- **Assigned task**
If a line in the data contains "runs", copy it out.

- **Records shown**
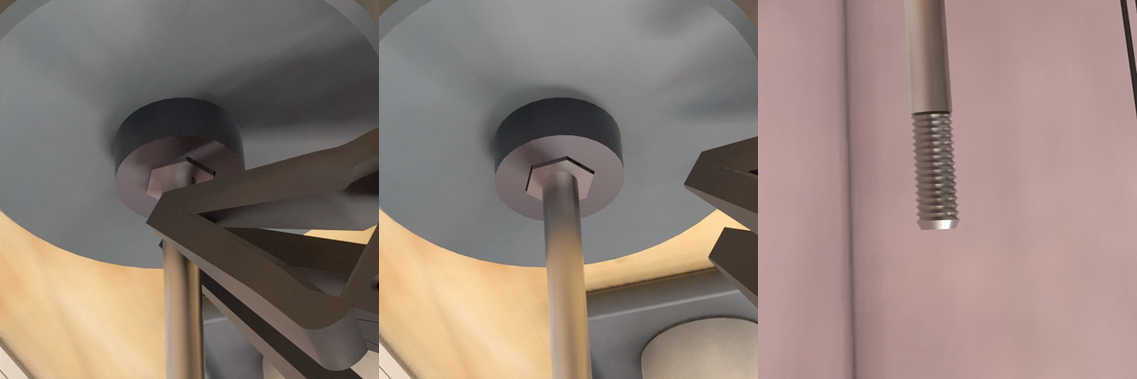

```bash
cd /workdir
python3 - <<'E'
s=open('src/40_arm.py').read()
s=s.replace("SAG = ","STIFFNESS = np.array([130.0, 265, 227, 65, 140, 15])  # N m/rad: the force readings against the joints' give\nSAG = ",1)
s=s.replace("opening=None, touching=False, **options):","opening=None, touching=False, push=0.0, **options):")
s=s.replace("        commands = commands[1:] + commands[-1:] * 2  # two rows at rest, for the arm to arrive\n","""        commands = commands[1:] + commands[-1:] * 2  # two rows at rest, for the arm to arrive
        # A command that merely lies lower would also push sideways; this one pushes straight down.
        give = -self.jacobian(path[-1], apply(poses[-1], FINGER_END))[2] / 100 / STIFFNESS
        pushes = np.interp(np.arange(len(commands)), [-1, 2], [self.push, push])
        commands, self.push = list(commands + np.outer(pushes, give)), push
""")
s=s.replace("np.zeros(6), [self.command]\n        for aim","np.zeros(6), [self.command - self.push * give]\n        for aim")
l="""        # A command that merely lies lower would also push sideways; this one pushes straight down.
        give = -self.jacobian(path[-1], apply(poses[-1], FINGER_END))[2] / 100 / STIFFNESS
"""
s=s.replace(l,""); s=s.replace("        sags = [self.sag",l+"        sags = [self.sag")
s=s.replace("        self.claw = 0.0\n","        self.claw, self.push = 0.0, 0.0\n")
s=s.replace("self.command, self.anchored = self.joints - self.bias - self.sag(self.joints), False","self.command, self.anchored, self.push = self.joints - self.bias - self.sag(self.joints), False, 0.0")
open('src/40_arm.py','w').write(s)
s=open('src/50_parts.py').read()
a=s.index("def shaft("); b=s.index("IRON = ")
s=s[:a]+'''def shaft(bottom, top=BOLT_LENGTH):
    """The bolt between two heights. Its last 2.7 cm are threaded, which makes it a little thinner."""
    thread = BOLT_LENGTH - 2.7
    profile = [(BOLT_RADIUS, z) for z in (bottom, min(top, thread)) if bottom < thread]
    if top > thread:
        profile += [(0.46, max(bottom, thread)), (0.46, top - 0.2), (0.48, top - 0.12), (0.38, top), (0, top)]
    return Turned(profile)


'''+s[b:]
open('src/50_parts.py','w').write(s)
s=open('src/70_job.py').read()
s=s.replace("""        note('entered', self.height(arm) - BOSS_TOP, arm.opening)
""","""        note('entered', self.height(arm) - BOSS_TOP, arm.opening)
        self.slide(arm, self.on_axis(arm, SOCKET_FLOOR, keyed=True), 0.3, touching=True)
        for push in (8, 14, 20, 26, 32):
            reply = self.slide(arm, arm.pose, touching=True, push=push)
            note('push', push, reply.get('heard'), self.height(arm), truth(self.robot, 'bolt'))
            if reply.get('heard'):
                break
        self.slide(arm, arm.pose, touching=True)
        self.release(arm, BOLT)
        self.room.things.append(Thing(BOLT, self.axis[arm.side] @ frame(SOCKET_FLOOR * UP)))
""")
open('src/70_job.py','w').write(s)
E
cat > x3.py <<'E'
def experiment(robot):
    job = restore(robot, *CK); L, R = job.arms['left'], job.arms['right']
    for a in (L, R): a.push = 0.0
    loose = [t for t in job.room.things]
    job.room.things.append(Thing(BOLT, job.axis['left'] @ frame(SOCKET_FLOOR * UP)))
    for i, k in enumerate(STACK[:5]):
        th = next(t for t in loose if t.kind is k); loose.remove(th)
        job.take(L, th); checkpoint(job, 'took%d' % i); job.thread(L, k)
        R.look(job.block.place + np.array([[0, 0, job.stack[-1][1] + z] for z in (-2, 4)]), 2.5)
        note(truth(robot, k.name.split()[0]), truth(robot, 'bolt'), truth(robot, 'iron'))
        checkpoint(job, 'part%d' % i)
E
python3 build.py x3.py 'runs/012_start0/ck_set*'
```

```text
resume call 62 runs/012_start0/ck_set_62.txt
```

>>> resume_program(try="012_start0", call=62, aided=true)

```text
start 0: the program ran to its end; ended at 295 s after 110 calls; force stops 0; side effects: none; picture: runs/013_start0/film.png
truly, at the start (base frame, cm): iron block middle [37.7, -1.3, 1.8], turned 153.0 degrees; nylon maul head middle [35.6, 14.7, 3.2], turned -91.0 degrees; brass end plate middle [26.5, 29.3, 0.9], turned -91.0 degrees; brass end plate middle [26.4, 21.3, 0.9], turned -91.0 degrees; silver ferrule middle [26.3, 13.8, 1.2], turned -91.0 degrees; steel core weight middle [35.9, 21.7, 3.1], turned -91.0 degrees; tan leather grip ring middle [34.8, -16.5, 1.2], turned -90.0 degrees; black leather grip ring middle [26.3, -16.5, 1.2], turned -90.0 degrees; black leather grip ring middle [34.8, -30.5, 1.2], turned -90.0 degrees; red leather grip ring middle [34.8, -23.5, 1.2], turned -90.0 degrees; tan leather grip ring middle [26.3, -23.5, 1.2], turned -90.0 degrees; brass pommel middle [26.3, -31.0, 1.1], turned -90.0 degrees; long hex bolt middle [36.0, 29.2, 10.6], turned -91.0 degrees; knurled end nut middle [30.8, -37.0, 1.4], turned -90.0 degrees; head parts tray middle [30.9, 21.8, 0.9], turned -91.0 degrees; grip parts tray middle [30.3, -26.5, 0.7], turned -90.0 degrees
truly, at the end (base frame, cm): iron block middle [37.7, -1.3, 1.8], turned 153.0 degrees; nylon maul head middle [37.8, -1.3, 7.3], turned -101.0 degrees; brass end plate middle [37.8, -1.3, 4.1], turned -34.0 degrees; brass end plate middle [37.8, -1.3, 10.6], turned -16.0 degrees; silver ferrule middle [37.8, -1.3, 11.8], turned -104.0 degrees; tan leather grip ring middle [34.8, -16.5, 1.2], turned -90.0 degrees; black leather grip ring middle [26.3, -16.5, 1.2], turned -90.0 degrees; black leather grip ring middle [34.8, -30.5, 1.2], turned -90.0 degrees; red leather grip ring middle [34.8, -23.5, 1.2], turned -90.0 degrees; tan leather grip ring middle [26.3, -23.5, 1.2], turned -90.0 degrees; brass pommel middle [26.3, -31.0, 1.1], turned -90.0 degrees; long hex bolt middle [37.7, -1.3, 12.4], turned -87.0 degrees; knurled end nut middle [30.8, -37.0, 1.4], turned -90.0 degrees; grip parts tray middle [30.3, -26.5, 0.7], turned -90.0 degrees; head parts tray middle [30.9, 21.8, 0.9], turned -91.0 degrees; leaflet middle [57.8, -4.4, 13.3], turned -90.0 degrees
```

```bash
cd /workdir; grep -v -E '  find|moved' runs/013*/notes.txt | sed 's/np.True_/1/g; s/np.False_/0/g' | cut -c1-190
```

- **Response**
python3 build.py x3.py 'runs/012_start0/ck_set*'
resume call 62 runs/012_start0/ck_set_62.txt
start 0: the program ran to its end; ended at 295 s after 110 calls; force stops 0; side effects: none; picture: runs/013_start0/film.png
cd /workdir; grep -v -E '  find|moved' runs/013*/notes.txt | sed 's/np.True_/1/g; s/np.False_/0/g' | cut -c1-190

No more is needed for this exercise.